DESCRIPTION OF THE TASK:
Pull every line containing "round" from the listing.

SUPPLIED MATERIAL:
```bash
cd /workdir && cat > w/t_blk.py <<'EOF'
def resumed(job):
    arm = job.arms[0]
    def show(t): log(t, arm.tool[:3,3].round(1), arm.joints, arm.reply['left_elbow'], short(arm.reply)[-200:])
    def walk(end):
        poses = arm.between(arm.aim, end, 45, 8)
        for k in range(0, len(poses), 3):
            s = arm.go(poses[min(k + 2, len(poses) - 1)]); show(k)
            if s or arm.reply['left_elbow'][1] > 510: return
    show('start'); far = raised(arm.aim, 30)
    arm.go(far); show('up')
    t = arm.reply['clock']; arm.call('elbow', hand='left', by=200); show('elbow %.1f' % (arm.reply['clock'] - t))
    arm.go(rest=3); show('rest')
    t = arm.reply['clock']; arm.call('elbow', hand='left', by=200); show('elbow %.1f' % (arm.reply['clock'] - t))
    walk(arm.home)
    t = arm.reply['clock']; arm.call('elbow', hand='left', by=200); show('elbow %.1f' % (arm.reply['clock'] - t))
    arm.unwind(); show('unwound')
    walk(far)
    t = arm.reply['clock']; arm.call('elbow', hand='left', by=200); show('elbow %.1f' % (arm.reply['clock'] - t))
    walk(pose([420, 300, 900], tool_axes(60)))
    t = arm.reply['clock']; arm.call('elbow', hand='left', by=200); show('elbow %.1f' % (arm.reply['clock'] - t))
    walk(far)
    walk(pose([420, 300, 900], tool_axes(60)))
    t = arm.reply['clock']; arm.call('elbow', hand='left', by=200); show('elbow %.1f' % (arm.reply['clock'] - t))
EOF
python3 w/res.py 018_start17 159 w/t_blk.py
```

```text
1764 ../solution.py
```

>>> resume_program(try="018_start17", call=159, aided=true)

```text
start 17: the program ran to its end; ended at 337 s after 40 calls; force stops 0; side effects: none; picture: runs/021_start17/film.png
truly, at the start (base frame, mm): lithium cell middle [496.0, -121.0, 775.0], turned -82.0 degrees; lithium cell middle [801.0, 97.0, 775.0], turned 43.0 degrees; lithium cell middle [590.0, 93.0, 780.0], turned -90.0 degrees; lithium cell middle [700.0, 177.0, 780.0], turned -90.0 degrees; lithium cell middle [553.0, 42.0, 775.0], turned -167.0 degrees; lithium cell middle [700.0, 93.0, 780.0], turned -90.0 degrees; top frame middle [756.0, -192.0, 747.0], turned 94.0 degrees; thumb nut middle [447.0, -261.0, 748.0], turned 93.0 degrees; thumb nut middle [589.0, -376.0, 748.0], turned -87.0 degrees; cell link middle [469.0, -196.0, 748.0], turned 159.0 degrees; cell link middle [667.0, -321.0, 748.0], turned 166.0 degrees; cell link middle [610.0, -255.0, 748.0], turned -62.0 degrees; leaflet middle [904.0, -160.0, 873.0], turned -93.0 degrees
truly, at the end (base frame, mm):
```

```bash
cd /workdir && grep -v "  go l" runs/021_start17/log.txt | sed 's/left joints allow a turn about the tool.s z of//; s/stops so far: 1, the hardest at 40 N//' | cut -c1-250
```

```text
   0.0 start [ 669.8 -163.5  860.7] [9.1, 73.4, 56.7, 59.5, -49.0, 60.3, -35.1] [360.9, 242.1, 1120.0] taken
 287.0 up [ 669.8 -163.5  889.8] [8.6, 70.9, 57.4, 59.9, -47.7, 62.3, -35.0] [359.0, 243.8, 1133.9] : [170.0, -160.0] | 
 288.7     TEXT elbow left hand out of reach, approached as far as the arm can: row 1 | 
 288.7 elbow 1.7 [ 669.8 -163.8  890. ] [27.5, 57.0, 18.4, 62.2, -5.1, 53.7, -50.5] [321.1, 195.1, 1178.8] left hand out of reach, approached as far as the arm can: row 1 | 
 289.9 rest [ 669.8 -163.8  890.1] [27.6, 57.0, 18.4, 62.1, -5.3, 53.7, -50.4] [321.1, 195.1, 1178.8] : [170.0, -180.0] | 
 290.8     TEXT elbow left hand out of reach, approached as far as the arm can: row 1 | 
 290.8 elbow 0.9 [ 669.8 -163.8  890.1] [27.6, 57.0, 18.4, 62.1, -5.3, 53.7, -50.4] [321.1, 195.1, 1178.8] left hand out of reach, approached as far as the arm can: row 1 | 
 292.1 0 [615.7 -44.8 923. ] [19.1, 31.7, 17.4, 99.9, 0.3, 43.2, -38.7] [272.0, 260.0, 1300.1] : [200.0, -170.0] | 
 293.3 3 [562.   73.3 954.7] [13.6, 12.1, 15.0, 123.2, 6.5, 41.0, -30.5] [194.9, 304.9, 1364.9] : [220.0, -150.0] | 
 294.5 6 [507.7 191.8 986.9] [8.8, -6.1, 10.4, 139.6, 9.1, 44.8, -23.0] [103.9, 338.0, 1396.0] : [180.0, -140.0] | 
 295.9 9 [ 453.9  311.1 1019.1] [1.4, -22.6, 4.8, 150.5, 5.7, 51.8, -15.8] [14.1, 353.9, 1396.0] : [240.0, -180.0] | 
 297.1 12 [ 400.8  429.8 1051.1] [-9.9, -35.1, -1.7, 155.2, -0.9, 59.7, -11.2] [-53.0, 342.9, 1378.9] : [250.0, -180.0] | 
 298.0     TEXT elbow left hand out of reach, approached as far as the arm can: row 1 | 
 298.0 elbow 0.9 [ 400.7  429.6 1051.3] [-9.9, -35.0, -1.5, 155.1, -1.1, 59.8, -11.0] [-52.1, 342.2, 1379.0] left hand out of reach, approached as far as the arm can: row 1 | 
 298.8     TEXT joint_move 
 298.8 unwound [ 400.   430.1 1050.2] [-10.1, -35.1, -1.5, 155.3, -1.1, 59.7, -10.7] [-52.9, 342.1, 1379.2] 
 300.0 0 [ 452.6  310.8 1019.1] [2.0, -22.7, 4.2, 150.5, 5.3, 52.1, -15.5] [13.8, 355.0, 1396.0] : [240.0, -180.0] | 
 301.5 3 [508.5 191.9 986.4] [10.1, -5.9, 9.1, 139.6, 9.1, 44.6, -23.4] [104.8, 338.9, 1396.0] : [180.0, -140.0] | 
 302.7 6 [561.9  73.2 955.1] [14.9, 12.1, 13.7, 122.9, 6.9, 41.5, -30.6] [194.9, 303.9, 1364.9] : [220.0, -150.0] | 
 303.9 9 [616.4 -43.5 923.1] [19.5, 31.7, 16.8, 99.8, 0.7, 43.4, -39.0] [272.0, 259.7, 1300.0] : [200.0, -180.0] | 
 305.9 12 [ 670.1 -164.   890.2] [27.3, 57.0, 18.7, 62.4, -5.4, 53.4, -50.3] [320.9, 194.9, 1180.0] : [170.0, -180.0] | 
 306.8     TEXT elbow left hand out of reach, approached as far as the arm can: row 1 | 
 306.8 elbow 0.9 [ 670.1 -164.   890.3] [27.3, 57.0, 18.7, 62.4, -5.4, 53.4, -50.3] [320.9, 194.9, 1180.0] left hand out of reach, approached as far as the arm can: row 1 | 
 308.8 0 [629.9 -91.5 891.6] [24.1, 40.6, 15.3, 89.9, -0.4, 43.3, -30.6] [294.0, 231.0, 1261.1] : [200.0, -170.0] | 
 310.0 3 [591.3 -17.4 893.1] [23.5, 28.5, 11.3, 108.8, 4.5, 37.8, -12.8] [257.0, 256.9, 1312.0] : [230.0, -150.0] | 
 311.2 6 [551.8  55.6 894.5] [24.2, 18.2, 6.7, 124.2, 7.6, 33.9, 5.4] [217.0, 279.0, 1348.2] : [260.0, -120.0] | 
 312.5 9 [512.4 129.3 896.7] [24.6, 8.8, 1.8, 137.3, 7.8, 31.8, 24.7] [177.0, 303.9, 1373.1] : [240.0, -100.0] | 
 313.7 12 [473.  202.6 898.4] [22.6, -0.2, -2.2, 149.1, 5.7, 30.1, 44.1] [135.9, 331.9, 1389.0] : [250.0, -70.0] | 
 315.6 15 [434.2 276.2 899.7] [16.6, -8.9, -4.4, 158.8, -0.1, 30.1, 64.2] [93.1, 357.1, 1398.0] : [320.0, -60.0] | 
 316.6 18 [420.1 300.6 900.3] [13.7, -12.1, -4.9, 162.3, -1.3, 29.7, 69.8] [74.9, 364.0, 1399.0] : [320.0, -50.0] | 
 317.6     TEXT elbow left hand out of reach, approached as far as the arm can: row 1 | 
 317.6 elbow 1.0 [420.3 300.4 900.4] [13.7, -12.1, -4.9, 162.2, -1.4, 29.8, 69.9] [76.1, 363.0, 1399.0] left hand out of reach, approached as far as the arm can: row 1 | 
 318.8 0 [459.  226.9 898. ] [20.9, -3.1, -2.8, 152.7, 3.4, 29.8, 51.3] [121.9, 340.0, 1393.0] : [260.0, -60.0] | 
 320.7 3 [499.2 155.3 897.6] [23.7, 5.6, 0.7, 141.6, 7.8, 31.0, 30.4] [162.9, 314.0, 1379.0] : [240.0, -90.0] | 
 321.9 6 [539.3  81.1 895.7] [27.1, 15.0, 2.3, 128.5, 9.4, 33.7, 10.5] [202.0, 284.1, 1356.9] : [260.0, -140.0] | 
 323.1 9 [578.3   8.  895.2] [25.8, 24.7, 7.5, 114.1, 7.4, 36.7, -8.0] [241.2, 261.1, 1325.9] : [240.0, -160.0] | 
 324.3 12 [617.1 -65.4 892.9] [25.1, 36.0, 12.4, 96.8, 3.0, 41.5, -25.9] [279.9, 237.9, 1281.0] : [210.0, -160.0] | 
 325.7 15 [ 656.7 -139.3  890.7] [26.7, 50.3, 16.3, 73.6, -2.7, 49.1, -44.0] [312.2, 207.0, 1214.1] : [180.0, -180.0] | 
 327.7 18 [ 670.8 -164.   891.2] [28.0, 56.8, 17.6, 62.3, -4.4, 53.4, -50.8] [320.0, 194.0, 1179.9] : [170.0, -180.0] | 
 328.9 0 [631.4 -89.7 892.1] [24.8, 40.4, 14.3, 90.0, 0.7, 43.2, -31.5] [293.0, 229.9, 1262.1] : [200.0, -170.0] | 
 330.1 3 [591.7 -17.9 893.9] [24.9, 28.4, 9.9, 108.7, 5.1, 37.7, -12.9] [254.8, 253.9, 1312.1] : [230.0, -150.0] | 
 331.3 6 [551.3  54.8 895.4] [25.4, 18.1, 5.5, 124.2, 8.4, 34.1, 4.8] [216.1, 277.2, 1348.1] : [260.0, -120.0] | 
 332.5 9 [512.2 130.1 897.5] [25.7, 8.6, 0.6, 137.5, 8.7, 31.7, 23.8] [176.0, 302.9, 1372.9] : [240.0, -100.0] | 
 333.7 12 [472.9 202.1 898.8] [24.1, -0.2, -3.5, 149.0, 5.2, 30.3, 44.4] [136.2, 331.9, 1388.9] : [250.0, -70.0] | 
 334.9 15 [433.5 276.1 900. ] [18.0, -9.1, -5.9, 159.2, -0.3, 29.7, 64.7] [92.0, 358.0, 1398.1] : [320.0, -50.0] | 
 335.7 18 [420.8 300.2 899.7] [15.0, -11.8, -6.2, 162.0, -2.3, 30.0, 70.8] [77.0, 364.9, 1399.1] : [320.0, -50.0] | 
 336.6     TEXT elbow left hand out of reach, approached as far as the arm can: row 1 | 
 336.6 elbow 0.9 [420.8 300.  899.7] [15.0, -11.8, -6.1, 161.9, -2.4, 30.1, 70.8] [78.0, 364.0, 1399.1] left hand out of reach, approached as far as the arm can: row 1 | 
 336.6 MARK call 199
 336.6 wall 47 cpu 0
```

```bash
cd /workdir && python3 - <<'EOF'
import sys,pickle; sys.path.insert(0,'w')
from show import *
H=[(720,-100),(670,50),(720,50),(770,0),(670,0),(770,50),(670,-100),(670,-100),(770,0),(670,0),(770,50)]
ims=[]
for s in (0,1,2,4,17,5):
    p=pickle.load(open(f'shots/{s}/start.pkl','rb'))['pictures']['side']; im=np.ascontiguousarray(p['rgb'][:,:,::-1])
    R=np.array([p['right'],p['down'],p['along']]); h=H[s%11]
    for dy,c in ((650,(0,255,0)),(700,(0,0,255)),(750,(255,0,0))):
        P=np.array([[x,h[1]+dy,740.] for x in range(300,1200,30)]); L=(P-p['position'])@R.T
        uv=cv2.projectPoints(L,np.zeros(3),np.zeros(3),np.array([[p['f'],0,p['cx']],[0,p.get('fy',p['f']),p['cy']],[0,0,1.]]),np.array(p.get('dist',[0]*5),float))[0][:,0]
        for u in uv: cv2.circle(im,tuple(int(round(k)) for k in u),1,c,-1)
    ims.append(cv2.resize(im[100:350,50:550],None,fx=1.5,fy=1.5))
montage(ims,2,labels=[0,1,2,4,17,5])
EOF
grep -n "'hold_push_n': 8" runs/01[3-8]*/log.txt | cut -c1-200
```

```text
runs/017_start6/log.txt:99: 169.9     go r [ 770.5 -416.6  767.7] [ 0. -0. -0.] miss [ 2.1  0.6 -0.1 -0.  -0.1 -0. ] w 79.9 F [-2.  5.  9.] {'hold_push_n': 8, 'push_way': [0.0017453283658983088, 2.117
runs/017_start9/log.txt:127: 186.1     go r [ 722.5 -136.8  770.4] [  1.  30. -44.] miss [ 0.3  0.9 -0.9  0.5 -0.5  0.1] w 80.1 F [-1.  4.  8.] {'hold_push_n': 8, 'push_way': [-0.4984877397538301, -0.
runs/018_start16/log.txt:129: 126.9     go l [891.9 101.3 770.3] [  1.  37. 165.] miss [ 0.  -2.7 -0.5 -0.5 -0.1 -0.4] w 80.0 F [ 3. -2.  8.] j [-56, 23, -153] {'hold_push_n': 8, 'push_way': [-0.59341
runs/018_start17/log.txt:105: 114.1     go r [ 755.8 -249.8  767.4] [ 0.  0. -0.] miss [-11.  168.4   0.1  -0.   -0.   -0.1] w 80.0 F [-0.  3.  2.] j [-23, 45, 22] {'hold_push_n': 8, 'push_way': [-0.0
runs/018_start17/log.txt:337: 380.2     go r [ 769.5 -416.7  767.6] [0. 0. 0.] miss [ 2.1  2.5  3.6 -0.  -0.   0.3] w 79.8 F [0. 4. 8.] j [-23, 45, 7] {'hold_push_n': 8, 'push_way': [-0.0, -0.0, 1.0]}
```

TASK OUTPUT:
    def show(t): log(t, arm.tool[:3,3].round(1), arm.joints, arm.reply['left_elbow'], short(arm.reply)[-200:])
        for u in uv: cv2.circle(im,tuple(int(round(k)) for k in u),1,c,-1)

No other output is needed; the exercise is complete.